Reputation: 63846
How to pass LongRunning flag specifically to Task.Run()? highlights that it can be a little messy to get Task creation flags into the newer APIs especially using the async
pattern.
And I found this article claiming it's not a great idea with async
anyway and shouldn't be used: http://blog.i3arnon.com/2015/07/02/task-run-long-running/
My understanding is that this flag in practice will cause TPL to spin up a dedicated thread rather than stressing the threadpool but particularly if my application doesn't involve lots of parallel tasks, is it really a big deal? Can I safely omit the flag if my expected parallelism is less that the default threadpool size (whatever that is) - is the worst that happens the threadpool might be starved of threads for a few hundred milliseconds anyway?
Upvotes: 4
Views: 2411
Reputation: 43996
The LongRunning
flag is omitted by default when calling the Task.Factory.StartNew
method without passing the TaskCreationOptions
argument, so you can safely assume that omiting it is safe. Actually it is more safe to omit it than to include it, since this flag is intended as a performance optimization technique, not as an everyday commodity.
In general, don't use it unless you find that you really need it. You'd typically only use
LongRunning
if you found through performance testing that not using it was causing long delays in the processing of other work. (citation)
In case that the ThreadPool
is routinely starved because its threads are misused (are blocked while waiting for I/O operations to complete), then instead of decorating all of your Task
s with the LongRunning
flag, a simpler and more efficient workaround could be to increase the minimum number of ThreadPool
threads with the method ThreadPool.SetMinThreads
during the initialization of your application. For example:
ThreadPool.SetMinThreads(workerThreads: 100, completionPortThreads: 5);
It will be easier to undo this hack when you refactor your application to use asynchrony correctly, instead of undoing the LongRunning
flag everywhere in your code.
Upvotes: 5
Reputation: 50752
The whole idea behind Thread Pool is that creating task take some milliseconds, because it asks OS to create it, switch contexts and so on and so on... so to deal with it, Framework create some pool, and keep used threads there for later use...

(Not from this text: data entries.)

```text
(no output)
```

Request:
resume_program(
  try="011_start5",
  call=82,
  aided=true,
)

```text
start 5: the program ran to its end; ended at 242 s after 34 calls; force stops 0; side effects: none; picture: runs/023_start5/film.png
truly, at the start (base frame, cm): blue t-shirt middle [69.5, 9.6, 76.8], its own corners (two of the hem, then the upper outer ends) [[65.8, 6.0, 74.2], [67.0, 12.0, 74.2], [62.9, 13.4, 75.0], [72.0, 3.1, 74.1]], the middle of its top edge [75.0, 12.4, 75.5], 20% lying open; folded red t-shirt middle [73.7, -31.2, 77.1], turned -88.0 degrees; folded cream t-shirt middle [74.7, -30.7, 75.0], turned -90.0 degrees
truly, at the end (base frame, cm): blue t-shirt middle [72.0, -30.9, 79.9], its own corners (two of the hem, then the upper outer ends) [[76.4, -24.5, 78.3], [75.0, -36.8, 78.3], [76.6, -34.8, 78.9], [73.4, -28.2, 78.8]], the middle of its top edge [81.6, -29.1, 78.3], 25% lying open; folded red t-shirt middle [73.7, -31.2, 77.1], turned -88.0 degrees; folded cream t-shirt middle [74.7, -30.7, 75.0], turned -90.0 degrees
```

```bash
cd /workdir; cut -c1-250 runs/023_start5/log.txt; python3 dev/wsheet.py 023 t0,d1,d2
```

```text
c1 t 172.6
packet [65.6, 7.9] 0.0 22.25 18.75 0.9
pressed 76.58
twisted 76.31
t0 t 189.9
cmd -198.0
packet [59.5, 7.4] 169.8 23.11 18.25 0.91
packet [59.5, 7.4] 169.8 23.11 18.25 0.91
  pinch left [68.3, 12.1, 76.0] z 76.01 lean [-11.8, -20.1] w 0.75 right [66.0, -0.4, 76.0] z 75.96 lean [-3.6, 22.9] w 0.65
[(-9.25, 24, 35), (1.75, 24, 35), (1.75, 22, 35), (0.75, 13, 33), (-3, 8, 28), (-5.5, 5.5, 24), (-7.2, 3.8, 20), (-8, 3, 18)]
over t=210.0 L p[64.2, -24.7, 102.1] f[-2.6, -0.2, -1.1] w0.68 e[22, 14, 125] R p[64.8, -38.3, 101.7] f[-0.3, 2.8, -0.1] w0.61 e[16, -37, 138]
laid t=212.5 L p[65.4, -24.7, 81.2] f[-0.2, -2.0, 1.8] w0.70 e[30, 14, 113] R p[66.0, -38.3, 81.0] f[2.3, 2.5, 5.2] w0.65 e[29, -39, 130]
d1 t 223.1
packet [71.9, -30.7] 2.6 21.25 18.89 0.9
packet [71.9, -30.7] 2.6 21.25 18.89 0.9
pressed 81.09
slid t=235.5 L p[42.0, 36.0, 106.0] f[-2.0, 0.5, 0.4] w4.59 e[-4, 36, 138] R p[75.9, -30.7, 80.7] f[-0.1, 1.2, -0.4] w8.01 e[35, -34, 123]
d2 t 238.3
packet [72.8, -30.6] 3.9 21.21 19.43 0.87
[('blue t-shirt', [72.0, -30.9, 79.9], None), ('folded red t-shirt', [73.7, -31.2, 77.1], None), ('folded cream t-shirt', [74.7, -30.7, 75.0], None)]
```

You are right, LongRunning flag most probably will cause new thread creation... this make sense when new task is going to take longer and Thread creation time is not significant in it.
Threadpool has certain algorithms, if you take lots of threads from there intensively and keep them busy, it may decide to double the amount of threads assuming that you are going to take more and more ... so if you are going to take threads from Thread Pool busy long enough, you will not get any benefit from ThreadPool, but instead you get some overhead.
So ignoring that flag will not break anything, but may bring some overheads.